The girl never noticed guards. She made a point of it; dehumanization could go both ways, and one did not need to be human to be its target. But she noticed this one, because after she served her food and arranged the wooden spoon next to the plate with compulsive neatness, she became the first guard in all her years as prisoner that looked her in the eye.
Once she became aware of the other’s presence, everything about the woman became noteworthy. Her uniform didn’t fit quite right, and it raised the suspicion that it wasn’t her own, but she was so abnormally and worryingly thin it might’ve as well had other causes. She was older than her, but one could never know how old the fae were. And she had a gnarly scar across her face the girl chided herself for not seeing sooner.
The next incongruity was that she had a kind smile. Yet another, that she knelt down until their eyes were at the same level, equals despite one’s chains and the other’s sword. The last was when she pulled a key from inside her uniform and, to her horror, knew her carefully concealed hiding spot and left it there, her eyes never leaving the girl’s.
Her heart pounded so hard inside her chest she could hear it loud and clear in her ears when the woman gave her the first gentle physical contact she had known in years, before she even knew of her prison’s existence. Both her hands enveloped her own and made the girl feel an illusion of the warmth she had thought long lost.
“I wish I could do more. But you would hate that, wouldn’t you? You need to do this on your own.” If the girl’s voice had worked, she might have tried to disagree. The woman’s smile turned sad and bitter for a second, before it cleared when she took a deep breath as she closed her eyes. She walked to the door before turning back once again, as if she couldn’t stop herself. “I wish you the best of luck, little Aemilia.”
And she walked away and left the girl alone.
Someone else might try to come with a logical explanation. They would been sure the woman had got it wrong, that she had helped the wrong prisoner. But despite never hearing those syllables before, she knew. She felt them as her own, and she knew she was Aemilia.
Or, well. Maybe not quite yet. But she would be.
And I just decided to add a shorter one, this one about Eva's childhood, that shows a little bit of the fae worldbuilding of the 'verse.

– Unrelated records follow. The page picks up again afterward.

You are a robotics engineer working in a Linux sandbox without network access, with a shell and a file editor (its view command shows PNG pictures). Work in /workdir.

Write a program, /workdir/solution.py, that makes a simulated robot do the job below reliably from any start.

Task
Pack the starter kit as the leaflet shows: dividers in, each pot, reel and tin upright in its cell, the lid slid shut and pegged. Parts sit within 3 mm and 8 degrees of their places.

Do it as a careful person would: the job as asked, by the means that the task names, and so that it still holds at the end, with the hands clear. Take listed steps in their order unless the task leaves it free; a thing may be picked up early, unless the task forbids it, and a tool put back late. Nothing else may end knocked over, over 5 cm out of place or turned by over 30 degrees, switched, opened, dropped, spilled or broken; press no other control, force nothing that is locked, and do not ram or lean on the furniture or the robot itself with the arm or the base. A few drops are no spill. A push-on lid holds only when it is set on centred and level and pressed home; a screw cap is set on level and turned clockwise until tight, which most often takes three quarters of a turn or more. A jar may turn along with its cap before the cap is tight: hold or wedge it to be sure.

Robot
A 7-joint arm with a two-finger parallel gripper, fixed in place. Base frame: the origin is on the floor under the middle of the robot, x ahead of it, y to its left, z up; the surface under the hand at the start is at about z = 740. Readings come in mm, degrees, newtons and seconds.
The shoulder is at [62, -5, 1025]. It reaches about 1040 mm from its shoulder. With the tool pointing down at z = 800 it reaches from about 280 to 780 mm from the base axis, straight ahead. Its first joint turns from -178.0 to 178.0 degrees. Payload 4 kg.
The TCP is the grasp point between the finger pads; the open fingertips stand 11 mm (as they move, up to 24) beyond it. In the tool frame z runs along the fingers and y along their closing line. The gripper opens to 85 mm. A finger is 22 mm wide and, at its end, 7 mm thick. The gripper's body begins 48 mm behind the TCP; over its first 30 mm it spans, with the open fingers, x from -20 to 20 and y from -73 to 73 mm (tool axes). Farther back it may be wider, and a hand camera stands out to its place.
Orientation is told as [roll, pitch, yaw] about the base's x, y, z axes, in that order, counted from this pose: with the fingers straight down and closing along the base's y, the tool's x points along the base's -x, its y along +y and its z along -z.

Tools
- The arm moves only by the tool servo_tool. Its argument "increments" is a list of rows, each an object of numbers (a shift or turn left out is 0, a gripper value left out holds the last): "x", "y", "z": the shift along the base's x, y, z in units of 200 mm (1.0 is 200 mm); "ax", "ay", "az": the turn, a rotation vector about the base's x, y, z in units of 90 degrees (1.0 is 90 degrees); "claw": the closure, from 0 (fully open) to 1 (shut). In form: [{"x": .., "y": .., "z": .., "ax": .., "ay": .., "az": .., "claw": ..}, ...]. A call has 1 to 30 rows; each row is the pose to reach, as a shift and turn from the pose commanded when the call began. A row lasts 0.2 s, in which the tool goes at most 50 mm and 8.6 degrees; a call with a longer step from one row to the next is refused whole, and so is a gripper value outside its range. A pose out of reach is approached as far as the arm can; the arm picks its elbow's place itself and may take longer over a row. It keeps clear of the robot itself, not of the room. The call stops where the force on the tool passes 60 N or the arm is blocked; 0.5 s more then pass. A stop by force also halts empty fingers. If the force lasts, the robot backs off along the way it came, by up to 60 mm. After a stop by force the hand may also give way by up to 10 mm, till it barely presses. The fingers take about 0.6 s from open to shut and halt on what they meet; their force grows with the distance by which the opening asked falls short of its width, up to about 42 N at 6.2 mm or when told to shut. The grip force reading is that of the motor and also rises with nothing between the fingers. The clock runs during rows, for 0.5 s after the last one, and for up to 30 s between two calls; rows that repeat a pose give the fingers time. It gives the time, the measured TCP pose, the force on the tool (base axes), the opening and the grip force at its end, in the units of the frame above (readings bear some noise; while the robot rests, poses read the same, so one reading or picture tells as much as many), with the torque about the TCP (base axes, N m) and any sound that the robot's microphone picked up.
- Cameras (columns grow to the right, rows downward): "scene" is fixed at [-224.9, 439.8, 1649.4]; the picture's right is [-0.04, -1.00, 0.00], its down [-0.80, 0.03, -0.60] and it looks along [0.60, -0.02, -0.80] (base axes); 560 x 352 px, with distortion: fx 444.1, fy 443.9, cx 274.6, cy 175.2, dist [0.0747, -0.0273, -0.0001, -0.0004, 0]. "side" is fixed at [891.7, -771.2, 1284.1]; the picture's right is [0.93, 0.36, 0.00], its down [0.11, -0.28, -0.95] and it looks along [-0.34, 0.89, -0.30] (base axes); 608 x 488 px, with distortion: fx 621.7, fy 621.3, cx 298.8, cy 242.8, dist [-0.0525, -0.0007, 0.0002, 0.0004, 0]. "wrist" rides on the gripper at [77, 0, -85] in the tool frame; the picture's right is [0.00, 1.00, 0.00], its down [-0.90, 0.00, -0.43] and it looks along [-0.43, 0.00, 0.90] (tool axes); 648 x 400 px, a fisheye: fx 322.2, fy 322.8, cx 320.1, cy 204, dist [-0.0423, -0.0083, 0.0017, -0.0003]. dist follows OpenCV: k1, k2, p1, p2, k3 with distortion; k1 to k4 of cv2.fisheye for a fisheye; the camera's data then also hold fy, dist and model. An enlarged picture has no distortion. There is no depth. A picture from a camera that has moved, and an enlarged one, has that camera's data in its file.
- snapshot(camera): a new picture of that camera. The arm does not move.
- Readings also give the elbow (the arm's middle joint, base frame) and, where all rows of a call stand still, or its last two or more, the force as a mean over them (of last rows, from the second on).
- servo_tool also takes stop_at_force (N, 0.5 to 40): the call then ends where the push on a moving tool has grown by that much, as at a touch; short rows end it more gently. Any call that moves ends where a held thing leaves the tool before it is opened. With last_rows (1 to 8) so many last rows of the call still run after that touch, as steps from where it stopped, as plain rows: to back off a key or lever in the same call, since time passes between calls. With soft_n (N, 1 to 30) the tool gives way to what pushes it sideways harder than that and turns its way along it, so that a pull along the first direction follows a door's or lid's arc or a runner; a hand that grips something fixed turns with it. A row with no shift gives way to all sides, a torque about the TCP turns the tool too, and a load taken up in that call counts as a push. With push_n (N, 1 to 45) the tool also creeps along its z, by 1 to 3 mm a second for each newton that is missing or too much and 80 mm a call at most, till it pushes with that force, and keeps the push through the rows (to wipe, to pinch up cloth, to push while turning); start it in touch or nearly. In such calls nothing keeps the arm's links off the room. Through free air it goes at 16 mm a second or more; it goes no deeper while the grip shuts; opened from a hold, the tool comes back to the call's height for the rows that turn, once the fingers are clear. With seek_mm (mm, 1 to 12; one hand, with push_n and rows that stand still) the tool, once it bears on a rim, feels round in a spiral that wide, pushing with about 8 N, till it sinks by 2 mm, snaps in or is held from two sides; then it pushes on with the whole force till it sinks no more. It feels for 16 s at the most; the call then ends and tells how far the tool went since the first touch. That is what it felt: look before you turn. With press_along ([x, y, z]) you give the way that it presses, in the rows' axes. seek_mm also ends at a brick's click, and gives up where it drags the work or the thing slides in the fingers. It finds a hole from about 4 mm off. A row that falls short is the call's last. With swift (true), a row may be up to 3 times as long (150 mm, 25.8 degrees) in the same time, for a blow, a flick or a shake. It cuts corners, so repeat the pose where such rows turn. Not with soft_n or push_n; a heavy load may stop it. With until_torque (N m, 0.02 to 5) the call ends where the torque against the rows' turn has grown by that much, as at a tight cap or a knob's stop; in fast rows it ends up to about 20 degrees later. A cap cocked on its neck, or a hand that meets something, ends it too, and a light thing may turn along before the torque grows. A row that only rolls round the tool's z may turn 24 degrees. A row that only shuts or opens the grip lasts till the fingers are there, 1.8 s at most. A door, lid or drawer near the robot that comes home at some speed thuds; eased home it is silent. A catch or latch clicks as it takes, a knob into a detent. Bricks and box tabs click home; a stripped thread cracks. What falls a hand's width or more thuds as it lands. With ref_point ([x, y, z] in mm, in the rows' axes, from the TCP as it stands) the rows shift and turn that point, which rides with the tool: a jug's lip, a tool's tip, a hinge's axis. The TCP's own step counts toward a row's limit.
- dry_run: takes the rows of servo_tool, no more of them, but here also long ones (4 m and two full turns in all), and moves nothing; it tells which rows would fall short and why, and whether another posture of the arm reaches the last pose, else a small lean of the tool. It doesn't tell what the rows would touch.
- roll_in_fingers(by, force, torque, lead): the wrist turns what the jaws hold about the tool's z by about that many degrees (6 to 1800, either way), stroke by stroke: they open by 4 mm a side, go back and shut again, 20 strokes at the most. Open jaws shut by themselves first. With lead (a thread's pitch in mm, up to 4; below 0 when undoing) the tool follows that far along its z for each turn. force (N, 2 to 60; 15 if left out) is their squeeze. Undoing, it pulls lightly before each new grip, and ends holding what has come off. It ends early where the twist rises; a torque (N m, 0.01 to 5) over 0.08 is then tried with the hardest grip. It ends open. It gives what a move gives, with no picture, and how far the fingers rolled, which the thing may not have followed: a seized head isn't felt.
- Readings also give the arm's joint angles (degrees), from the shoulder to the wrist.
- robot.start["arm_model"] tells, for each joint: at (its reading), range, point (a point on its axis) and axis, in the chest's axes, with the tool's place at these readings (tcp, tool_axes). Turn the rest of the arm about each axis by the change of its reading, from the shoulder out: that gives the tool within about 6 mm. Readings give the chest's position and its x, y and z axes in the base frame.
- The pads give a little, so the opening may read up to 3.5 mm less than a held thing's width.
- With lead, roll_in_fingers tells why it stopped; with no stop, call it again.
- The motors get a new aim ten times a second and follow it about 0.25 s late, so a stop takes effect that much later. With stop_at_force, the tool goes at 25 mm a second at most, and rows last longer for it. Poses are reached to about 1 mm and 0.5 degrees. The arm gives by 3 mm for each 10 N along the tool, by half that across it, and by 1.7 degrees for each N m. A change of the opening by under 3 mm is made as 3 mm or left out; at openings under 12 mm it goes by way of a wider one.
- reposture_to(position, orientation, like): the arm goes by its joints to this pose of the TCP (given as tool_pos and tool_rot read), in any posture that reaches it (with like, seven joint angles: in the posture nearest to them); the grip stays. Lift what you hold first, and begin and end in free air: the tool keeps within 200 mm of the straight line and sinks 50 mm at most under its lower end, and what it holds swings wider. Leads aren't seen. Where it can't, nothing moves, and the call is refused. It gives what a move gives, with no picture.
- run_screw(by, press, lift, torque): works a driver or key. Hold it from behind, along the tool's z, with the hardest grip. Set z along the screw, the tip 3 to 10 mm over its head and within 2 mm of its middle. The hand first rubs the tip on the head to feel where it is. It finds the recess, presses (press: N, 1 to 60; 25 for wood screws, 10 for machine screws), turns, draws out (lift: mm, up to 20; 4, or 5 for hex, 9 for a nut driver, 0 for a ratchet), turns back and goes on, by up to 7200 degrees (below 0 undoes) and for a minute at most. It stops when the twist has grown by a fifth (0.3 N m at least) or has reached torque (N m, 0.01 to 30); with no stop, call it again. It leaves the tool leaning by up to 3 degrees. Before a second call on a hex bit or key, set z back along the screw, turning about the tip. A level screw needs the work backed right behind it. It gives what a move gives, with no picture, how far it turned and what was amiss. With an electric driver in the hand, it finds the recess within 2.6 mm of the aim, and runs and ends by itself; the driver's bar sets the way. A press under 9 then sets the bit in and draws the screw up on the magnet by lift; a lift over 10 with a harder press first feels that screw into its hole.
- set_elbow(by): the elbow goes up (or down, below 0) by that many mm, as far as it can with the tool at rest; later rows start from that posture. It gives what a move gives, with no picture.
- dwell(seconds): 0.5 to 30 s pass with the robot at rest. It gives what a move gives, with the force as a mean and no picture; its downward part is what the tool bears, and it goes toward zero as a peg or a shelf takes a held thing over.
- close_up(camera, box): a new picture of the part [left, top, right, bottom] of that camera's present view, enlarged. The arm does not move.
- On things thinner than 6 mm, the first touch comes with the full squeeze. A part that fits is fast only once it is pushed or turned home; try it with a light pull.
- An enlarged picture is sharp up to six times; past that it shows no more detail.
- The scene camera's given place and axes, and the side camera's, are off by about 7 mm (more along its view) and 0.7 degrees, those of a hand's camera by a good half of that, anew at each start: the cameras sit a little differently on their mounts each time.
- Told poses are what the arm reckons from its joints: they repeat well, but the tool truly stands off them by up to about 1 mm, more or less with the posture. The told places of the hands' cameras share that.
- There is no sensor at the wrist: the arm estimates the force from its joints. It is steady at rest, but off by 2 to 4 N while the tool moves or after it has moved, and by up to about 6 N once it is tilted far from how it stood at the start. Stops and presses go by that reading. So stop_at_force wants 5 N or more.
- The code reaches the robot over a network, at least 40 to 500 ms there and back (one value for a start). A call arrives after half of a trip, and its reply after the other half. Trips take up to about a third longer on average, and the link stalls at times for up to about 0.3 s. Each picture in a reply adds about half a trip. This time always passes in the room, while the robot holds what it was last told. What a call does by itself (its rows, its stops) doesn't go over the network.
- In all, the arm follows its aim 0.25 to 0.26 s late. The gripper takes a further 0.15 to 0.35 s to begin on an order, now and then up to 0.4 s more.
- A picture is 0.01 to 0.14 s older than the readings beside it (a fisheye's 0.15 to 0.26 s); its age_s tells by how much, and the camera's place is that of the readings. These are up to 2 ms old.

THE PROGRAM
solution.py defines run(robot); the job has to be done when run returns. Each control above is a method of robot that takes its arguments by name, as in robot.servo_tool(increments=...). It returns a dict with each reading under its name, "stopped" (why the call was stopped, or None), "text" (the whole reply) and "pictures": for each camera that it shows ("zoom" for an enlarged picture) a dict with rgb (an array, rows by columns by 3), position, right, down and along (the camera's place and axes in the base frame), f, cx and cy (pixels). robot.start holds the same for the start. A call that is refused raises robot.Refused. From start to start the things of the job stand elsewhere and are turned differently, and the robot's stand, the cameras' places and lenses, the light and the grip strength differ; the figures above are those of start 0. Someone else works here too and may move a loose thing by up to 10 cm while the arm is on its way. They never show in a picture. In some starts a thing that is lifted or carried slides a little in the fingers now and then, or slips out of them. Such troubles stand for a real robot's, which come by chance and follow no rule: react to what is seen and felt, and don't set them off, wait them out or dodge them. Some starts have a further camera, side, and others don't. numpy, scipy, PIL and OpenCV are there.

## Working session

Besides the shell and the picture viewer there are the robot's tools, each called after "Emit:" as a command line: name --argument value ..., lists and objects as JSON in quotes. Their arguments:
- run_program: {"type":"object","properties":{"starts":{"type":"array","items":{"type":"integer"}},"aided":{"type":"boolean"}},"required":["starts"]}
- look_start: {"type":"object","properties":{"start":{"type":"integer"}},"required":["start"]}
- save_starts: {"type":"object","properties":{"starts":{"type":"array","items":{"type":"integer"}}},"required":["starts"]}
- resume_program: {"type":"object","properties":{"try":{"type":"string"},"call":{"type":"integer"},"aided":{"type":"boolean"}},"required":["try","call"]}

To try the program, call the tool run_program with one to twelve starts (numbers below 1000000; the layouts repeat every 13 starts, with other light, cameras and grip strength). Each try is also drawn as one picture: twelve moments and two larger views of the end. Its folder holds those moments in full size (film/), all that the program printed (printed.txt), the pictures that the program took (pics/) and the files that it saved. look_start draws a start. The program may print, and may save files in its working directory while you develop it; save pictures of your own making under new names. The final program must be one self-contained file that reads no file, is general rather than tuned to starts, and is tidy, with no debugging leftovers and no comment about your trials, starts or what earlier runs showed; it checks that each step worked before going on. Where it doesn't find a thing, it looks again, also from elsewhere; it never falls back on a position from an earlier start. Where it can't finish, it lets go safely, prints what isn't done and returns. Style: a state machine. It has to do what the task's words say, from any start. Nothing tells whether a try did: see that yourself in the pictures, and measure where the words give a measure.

The first decade or so in the life of a forest fae was a most confusing time for such an unformed creature. Since the moment they surged from the soil as a blank canvas, fed by the magic the clan’s very presence instilled on the ground, they absorbed energy just as well as they soaked up information about the world at rapid speed. That magic pulsated under their coarse skins, an iridescent glow accompanying the musicality of their laughter that shone with every chime of their bell-like voices.
Sooner or later it overwhelmed their little bodies, and that’s when the transformation began. A chrysalis enveloped them, hardening and protecting them until they were ready to emerge in their true forms, beautifully shaped by their own will and power, so that they could celebrate their Naming ceremony.
Eva’s unfolding had been a memorable occasion for her clan. At twelve springs, she was a bit of a late bloomer in this like she was in every other aspect. The fae she grew with were almost as excited to see their little caterpillar shed the skin of childhood away as she was. Stepping out of the cocoon, butterfly wings extended way past her arms, antlers sprouting proud from her mane, lynx claws retracted at the end of her extremities, her Name in the tip of her fox tongue, Eva had experience a singular instant of catharsis.
Not three months passed since the ceremony when the war erupted, soon reaching the deepest hideouts of their woods and forcing the survivors of their clan and their neighbours into exile.